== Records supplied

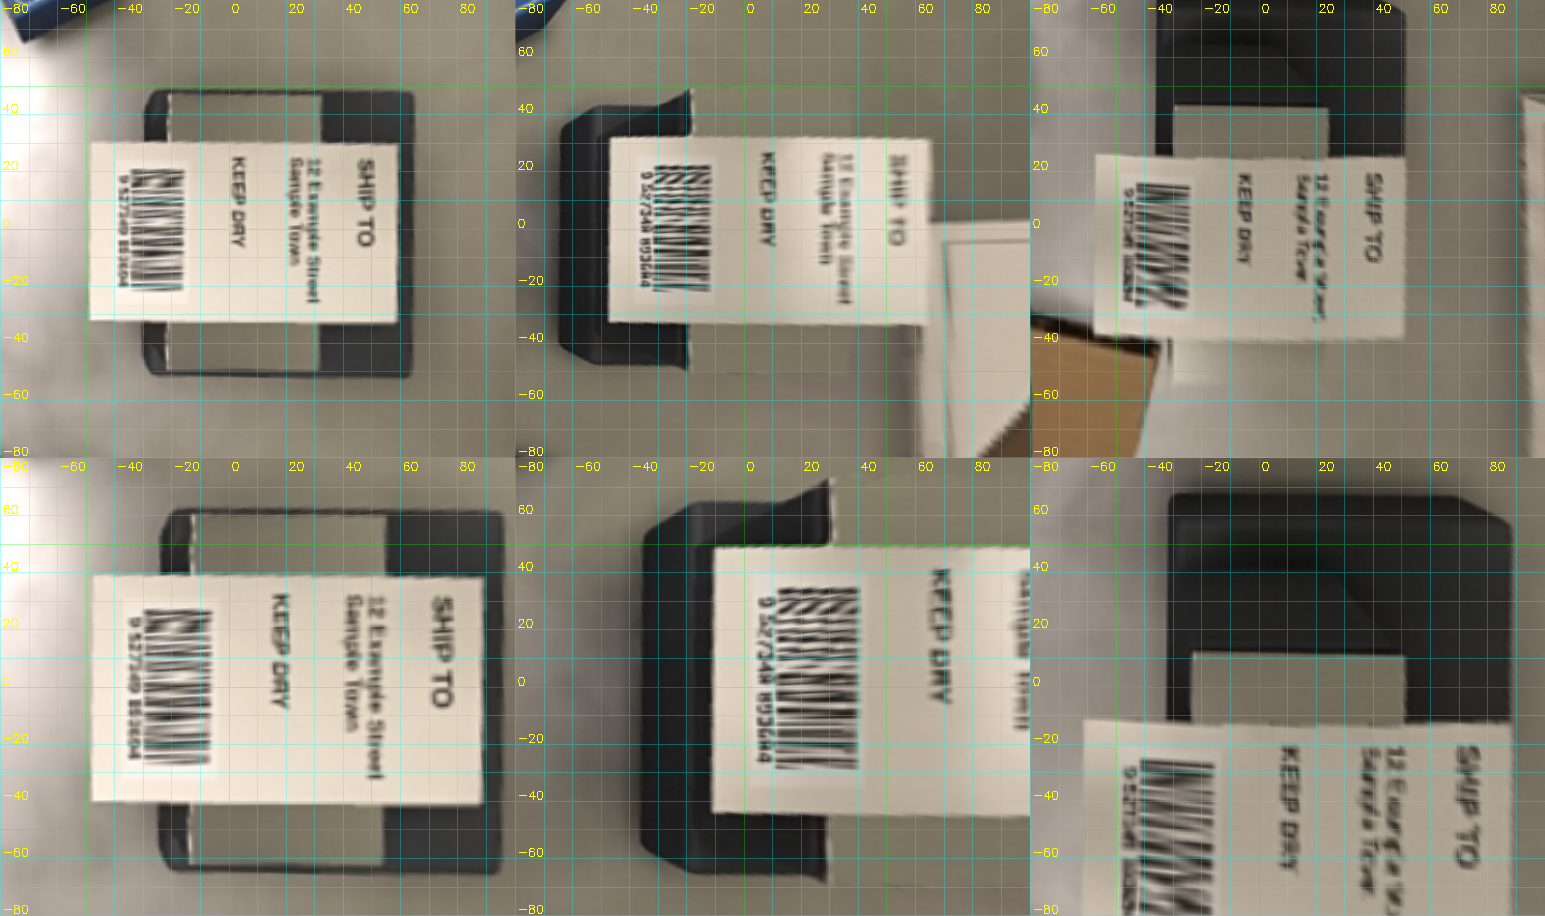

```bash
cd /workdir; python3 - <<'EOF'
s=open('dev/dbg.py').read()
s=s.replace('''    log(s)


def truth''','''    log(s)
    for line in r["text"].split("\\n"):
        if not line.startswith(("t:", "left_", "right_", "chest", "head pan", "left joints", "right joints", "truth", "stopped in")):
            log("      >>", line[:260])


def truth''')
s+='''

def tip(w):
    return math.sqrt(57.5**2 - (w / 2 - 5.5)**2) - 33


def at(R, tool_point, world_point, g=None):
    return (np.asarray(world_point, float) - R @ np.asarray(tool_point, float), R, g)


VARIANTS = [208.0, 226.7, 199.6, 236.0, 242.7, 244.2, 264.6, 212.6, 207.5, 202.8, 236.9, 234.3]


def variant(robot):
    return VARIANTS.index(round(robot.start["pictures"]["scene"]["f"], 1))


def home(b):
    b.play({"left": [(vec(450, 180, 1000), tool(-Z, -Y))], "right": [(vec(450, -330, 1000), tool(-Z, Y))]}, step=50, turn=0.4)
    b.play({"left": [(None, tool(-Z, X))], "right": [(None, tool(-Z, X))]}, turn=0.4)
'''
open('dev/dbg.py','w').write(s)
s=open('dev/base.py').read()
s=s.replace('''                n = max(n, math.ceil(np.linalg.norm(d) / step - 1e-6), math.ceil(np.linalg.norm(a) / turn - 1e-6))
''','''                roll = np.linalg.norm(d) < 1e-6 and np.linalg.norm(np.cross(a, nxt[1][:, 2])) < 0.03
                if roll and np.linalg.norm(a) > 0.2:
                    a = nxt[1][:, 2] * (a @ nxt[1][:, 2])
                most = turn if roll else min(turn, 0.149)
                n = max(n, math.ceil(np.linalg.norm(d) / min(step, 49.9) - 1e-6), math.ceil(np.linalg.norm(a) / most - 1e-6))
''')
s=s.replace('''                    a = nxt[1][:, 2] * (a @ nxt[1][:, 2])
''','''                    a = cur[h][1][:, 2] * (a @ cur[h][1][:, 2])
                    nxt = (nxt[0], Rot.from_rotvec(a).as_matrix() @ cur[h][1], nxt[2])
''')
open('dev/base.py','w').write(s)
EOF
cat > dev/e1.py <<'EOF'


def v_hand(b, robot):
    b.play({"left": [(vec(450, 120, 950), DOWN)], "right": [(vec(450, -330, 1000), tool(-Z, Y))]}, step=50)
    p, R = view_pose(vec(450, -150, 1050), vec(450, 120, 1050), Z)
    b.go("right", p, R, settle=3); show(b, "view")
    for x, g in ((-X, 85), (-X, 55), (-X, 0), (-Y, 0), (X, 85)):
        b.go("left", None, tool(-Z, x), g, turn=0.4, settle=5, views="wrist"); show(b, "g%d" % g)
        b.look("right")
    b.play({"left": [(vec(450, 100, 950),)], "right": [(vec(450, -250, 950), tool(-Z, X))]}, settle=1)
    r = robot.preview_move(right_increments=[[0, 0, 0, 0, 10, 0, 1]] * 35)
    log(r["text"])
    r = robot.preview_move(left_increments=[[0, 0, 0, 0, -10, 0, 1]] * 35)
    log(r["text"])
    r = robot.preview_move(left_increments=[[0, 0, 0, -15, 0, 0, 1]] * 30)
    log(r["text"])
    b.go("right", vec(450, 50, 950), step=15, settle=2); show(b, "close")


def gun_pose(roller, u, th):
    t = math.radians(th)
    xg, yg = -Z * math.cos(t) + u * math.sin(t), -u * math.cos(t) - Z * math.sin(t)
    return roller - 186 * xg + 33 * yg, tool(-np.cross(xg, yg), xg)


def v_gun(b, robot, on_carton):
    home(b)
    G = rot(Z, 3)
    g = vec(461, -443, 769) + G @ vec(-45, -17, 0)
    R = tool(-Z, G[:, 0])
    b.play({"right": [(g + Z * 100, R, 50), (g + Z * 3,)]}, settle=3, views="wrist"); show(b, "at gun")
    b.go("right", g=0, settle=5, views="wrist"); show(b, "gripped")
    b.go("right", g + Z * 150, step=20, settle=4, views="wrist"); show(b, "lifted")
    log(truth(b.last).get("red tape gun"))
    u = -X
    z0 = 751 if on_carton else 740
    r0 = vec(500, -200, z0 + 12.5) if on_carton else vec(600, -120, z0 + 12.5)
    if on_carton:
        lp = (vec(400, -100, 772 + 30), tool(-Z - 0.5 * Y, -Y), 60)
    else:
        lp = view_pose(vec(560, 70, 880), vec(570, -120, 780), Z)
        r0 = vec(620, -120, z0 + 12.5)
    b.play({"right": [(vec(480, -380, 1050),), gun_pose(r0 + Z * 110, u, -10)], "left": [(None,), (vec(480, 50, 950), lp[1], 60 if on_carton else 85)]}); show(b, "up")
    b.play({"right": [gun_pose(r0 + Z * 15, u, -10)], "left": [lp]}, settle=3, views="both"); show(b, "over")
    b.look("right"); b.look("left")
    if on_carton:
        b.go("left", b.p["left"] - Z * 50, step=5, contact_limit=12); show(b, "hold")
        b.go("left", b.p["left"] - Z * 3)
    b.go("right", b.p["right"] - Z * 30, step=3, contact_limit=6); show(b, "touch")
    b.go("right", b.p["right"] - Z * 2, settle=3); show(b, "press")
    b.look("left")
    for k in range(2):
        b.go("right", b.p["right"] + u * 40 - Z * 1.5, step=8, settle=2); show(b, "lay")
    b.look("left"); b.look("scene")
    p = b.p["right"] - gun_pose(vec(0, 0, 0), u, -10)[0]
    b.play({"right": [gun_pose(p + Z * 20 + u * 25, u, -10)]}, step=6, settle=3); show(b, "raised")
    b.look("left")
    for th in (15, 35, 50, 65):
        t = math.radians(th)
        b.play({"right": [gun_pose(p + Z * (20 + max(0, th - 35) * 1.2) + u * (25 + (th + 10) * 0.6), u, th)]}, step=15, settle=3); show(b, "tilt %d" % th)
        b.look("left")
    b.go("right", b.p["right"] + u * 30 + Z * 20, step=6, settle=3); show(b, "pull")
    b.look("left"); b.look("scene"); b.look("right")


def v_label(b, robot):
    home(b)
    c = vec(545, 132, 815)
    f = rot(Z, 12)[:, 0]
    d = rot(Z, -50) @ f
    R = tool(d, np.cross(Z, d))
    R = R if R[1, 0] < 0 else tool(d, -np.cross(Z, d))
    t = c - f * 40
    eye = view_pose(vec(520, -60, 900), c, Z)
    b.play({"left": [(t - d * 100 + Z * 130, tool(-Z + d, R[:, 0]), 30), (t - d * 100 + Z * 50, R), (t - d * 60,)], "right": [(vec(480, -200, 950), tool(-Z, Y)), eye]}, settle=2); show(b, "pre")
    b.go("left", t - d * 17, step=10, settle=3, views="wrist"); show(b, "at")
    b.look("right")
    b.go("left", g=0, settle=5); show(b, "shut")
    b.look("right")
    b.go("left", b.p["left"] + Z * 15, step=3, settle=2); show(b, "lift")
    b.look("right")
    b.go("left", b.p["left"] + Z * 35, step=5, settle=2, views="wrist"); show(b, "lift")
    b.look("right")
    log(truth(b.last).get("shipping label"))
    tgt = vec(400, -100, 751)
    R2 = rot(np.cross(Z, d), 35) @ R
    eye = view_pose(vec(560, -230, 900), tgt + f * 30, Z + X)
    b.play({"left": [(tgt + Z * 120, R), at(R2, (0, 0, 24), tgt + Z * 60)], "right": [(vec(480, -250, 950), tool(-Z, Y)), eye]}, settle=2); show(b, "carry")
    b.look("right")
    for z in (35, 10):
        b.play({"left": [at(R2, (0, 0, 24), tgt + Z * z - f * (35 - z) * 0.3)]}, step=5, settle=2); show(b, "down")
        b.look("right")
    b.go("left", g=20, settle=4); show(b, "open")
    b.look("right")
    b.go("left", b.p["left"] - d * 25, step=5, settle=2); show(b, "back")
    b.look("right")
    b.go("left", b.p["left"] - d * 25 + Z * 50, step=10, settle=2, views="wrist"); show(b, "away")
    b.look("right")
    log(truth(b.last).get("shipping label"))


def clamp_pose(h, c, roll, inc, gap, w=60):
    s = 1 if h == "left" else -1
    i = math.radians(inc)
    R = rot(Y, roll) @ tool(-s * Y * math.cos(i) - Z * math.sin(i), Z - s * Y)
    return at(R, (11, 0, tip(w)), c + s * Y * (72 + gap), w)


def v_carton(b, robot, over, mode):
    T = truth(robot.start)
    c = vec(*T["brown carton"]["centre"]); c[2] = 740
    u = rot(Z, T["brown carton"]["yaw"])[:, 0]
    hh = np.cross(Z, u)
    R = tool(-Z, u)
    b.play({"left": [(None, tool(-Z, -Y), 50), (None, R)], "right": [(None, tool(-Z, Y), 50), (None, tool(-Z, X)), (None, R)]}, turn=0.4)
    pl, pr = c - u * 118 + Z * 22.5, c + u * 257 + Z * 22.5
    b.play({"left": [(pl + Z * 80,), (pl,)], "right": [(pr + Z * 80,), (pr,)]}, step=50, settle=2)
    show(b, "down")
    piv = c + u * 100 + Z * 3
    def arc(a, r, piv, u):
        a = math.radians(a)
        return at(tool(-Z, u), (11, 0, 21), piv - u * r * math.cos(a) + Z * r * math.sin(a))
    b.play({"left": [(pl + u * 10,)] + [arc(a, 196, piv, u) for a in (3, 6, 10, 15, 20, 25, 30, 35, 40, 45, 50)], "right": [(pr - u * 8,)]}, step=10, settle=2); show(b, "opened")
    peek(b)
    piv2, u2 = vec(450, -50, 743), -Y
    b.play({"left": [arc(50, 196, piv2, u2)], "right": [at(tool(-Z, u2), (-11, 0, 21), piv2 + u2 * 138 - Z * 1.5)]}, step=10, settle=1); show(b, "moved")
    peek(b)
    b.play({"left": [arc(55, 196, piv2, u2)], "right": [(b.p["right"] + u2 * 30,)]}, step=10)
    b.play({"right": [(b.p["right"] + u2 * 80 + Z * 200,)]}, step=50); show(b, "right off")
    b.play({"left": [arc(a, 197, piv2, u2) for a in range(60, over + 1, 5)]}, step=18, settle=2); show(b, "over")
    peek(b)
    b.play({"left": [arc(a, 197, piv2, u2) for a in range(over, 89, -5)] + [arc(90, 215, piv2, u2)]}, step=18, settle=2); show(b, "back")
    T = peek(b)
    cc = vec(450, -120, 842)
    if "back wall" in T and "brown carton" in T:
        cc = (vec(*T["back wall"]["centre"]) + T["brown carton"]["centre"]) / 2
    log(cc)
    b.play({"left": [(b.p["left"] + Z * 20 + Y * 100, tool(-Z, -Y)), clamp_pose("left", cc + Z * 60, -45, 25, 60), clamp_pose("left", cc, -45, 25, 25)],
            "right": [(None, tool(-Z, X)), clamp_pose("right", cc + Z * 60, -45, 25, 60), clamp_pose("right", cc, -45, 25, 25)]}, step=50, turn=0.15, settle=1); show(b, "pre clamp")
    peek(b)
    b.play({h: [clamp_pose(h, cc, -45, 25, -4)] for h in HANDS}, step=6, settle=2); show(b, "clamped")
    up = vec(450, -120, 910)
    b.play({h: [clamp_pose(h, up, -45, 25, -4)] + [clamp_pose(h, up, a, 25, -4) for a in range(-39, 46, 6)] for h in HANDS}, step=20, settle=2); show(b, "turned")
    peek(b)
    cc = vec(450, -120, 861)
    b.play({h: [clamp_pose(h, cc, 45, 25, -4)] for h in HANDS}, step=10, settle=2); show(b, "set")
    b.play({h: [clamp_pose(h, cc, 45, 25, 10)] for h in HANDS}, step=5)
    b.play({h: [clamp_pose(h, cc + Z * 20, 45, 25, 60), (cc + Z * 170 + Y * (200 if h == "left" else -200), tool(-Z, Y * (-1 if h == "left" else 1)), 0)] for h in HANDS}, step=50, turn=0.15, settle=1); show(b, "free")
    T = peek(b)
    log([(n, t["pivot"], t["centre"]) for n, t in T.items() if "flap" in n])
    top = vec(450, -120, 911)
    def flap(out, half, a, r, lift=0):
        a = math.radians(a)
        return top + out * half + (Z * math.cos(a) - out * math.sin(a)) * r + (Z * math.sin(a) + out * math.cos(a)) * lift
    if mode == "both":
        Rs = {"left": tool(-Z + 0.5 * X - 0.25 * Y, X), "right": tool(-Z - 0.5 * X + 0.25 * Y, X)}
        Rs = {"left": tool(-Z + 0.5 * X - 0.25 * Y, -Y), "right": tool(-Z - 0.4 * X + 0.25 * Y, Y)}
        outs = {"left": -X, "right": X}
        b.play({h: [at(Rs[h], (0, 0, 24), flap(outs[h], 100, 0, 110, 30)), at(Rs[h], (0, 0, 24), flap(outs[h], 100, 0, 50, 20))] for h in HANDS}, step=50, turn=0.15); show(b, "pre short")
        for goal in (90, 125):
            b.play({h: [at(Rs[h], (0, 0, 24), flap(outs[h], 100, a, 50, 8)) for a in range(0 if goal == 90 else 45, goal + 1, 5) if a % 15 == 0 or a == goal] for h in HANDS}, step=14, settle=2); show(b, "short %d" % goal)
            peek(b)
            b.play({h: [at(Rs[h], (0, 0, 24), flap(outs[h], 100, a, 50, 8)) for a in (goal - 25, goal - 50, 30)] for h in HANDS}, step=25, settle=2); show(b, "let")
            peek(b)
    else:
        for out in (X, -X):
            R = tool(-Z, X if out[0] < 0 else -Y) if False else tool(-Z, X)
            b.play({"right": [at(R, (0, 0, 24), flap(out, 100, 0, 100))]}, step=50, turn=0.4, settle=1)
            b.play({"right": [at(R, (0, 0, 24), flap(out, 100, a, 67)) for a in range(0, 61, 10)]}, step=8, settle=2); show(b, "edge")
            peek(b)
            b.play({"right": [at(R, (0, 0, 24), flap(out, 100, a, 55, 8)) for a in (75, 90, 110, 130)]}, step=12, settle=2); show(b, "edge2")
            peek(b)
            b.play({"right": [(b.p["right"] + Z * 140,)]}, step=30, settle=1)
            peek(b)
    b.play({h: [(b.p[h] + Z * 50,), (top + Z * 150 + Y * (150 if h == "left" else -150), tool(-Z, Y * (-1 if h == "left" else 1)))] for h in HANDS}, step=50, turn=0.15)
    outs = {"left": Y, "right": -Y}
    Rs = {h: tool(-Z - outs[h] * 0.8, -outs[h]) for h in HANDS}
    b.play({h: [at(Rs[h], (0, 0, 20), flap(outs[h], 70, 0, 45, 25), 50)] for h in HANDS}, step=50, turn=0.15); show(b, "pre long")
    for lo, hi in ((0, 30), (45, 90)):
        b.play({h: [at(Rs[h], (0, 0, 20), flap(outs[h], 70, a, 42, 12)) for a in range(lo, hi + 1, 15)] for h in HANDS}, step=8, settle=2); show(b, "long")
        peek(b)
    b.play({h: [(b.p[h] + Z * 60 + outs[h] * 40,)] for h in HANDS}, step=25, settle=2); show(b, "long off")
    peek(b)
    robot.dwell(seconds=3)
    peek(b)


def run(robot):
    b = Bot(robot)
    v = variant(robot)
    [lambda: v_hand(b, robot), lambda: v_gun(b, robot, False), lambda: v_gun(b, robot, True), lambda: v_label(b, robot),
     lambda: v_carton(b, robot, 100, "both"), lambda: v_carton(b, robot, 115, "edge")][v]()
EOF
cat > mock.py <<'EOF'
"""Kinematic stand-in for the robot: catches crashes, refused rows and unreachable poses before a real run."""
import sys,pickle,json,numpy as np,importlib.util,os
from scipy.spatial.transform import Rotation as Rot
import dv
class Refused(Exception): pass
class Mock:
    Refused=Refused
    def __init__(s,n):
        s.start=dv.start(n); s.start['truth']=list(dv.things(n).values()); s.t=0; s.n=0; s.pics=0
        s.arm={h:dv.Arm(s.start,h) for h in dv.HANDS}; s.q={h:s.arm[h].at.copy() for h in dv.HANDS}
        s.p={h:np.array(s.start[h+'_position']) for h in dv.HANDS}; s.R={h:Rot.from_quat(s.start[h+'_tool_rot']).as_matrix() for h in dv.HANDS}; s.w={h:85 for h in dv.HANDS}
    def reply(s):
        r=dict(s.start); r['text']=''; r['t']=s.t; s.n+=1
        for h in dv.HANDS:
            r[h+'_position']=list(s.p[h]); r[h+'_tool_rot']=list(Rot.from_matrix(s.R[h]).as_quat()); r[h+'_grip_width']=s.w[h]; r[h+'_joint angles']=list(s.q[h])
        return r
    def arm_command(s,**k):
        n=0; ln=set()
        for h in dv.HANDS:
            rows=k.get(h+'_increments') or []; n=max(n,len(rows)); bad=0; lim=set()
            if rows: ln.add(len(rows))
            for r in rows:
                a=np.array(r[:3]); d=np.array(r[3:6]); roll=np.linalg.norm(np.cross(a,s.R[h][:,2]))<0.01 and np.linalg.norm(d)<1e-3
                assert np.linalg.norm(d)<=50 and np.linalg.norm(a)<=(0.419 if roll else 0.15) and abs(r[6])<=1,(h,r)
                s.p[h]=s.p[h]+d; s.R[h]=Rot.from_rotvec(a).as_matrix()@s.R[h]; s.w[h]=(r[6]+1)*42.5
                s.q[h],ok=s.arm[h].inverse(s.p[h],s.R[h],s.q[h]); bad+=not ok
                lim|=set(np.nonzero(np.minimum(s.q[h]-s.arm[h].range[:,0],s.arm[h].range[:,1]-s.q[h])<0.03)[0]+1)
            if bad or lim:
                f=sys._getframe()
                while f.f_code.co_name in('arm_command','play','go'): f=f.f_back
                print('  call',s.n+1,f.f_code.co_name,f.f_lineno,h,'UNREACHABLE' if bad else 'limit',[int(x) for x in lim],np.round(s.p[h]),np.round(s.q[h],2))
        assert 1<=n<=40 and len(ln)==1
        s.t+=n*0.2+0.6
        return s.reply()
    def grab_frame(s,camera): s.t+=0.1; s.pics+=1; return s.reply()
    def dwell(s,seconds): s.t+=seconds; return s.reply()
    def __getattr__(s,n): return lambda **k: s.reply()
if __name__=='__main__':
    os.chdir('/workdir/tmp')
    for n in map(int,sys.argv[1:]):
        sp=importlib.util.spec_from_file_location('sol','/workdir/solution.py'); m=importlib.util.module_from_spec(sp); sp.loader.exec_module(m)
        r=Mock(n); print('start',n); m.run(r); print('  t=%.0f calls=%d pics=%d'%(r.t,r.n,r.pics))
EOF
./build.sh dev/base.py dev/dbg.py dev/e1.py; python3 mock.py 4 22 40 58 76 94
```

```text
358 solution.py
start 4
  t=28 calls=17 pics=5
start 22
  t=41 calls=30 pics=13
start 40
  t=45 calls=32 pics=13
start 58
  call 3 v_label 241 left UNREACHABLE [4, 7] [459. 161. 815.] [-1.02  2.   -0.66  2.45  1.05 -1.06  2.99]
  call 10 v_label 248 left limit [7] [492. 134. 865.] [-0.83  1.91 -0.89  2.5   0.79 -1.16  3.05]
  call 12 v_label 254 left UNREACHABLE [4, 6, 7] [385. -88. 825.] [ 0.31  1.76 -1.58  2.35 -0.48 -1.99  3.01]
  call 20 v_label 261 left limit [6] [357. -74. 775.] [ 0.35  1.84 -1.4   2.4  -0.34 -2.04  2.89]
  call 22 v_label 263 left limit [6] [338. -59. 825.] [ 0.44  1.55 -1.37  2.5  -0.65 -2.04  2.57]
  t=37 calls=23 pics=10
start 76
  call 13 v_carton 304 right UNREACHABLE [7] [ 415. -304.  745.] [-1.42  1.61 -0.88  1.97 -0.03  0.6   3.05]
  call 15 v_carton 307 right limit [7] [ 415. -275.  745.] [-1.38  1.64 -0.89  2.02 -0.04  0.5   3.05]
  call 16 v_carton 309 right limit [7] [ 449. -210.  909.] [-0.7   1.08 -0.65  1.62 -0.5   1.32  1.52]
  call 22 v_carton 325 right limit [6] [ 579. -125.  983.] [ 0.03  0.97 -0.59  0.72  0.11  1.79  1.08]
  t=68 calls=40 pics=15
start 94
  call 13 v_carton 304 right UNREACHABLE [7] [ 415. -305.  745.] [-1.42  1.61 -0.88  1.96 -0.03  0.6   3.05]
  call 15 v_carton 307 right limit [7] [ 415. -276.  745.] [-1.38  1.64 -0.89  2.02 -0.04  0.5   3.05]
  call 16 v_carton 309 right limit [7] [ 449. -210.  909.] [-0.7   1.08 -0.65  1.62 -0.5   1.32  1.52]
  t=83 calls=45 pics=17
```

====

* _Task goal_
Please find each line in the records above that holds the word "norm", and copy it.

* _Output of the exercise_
s=s.replace('''                n = max(n, math.ceil(np.linalg.norm(d) / step - 1e-6), math.ceil(np.linalg.norm(a) / turn - 1e-6))
''','''                roll = np.linalg.norm(d) < 1e-6 and np.linalg.norm(np.cross(a, nxt[1][:, 2])) < 0.03
                if roll and np.linalg.norm(a) > 0.2:
                n = max(n, math.ceil(np.linalg.norm(d) / min(step, 49.9) - 1e-6), math.ceil(np.linalg.norm(a) / most - 1e-6))
                a=np.array(r[:3]); d=np.array(r[3:6]); roll=np.linalg.norm(np.cross(a,s.R[h][:,2]))<0.01 and np.linalg.norm(d)<1e-3
                assert np.linalg.norm(d)<=50 and np.linalg.norm(a)<=(0.419 if roll else 0.15) and abs(r[6])<=1,(h,r)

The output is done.